Hardware: Approx. 100 MB of free disk space for the program plus demo and example files (max) At least 4096 MB (4 GB) of RAM, more RAM is highly recommended Modern 64-bit CPUs from Intel or AMD At least an 8 bpp 960x720 graphic display. Supported display modes: 960 x 720 (minimum) 1024 x 768 1152 x 864 1280 x 1024 1600 x 1200 and a large variety of wide screen resolutions To use CytoSpec 64-bit a full 64-bit hard- and software environment will be required. Please refer to the CytoSpec 64-bit documentation for details.

INSTALLATION:
 
Commercial versions: Once you have received the CytoSpec CD, USB stick or downloaded the installation archive from CytoSpec's web server, you are ready to install the program. During the installation procedure CytoSpec's files will be automatically extracted from the cabinet and all necessary steps for starting CytoSpec will be taken.
 
Demo versions: Download the CytoSpec 64-bit installation package from the CytoSpec website.
 
CytoSpec Windows p-code versions: Please see CytoSpec 64-bit for details. Note that with the availability of 64-bit stand alone CytoSpec v. 2.00.05 the CytoSpec p-code version will be discontinued.
 
CytoSpec LINUX p-code versions: Please see CytoSpec for LINUX for details.
 
Installation procedure of CytoSpec's 64-bit, stand alone Windows version 2.00.05 and later

• Login with your Windows user account and and unzip the CytoSpec 64-bit installation package. The zip archive 'CytoSpec.64bit.2.00.xx.setup.zip' contains aside from the CytoSpec setup file also the license key 'cytospec.lic' (commercial users only). This key should be stored in the same folder as the setup file.
• Download the Windows version of the Matlab Compiler Runtime (MCR) Environment R2014a 64-bit from the website of The Mathworks. Install the MCR2014a Windows 64-bit. Do not install other versions than MCR2014a 64-bit!
• Start'CytoSpec.64bit.2.00.xx.setup.exe' and follow the instructions of the installation routine
• Trial version users only: the license file 'cytospec.lic' is not included in the installation package. To register for a free, time-limited demo license please send an e-mail with your name and the name of the institution you are working for to the address service@cytospec.com
  The license key will be provided as an e-mail attachment. Copy the key file sent per e-mail into the DiaryDir folder of the CytoSpec installation (this is usually C:\Users\Public\Documents\Matlab, administrator rights are sometimes required).
• When setup is complete there will be a new program group and a CytoSpec shortcut on the desktop.
• Start the program by double clicking on the CytoSpec icon.
• Trial version users only: Note that the temporary license for CytoSpec demo versions will expire after 90 days (regular demo), or 75 days (demo with full functionality).
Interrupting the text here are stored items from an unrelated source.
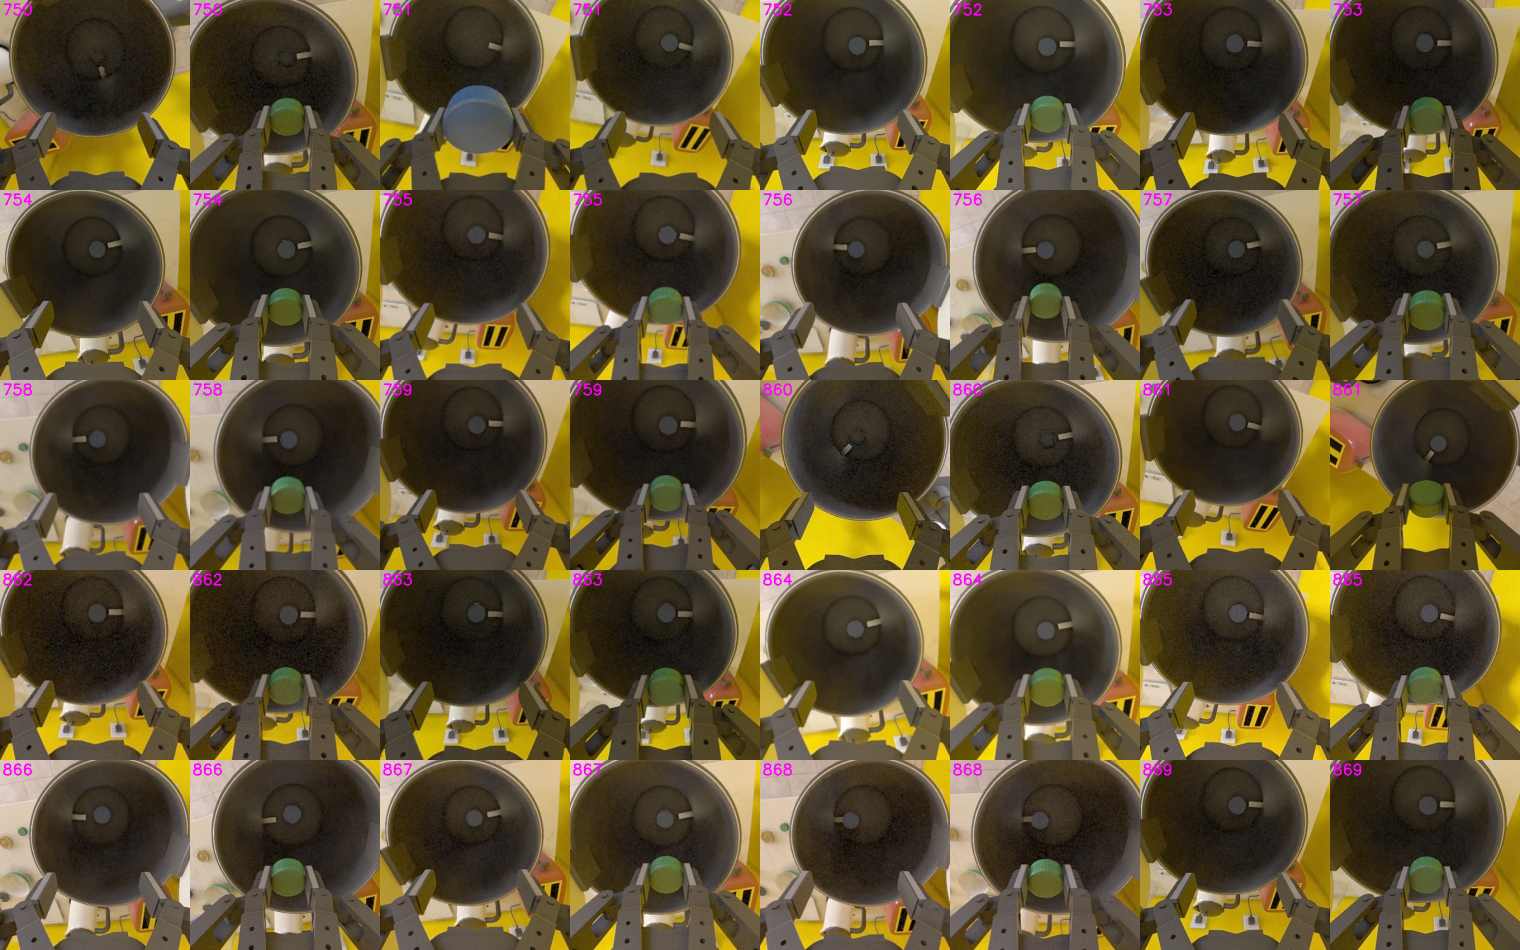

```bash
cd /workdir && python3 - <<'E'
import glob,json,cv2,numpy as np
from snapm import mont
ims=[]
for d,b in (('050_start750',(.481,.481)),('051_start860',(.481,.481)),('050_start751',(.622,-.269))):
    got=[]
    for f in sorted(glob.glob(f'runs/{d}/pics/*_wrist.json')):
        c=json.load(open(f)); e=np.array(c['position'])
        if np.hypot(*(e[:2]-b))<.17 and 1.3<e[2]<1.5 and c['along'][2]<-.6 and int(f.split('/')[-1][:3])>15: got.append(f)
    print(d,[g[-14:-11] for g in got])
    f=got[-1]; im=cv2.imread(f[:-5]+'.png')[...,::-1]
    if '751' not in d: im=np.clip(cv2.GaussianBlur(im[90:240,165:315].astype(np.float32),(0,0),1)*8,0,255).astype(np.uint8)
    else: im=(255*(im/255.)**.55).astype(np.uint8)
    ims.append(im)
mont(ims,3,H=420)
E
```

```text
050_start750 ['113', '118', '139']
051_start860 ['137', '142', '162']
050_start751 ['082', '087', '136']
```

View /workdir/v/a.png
Installation procedure of 32-bit, stand alone CytoSpec versions

• Login with your Windows user account and and unzip the CytoSpec 32-bit installation package. The zip archive 'CytoSpec.32bit.2.00.xx.setup.zip' contains aside from the CytoSpec setup file also the license key 'cytospec.lic' (commercial users only). This key should be stored in the same folder as the setup file.
• Start 'CytoSpec.32bit.2.00.xx.setup.exe' and follow the instructions of the installation routine
• Trial version users only: the license file 'cytospec.lic' is not included in the installation package. To register for a free, time-limited demo license please send an e-mail with your name and the name of the institution you are working for to the address service@cytospec.com
  The license key will be provided as an e-mail attachment. Copy the key file sent per e-mail into the DiaryDir folder of the CytoSpec installation (this is usually C:\Users\Public\Documents\Matlab, administrator rights are sometimes required).
• When setup is complete there will be a new program group and a CytoSpec shortcut on the desktop.
• Start the program by double clicking on the CytoSpec icon.
• Trial version users only: Note that the temporary license for CytoSpec demo versions will expire after 90 days (regular demo), or 75 days (demo with full functionality).

 

The graphical user interface (gui, aka main window) of CytoSpec comes with three panels where spectra and images are displayed (cf. screenshot of the CytoSpec gui below). The two panels to the right are used to display the pseudo color images obtained from original spectral data (upper right panel) or from processed spectra such as preprocessed data, derivatives, and (de)convolution data (see lower right panel). The latter panel is used also for displaying images obtained by means of various multivariate analysis methods: (i) clustering, (ii) endmember selection, (iii) neural network-based segmentation techniques, or by (iv) principal component analysis.
 
The color scheme utilized to display spectral maps can be changed (see button 'set color' of the main window, cf. also the set colors option from the Tools menu bar). In addition, the CytoSpec program offers a lot of useful tools to adjust parameters such as image contrast and color scaling.
 
Furthermore, the CytoSpec program gives you also easy access to the individual pixel spectra. When clicking into a predefined image produced by univariate imaging methods (left mouse button) the
 

• spectrum with the pixel coordinates of the mouse pointer is displayed in the spectra display panel,
• the pixel coordinates of the active spectrum appear in editable boxes, and
• some information of how the spectral image has been produced is displayed in the area between both image panels.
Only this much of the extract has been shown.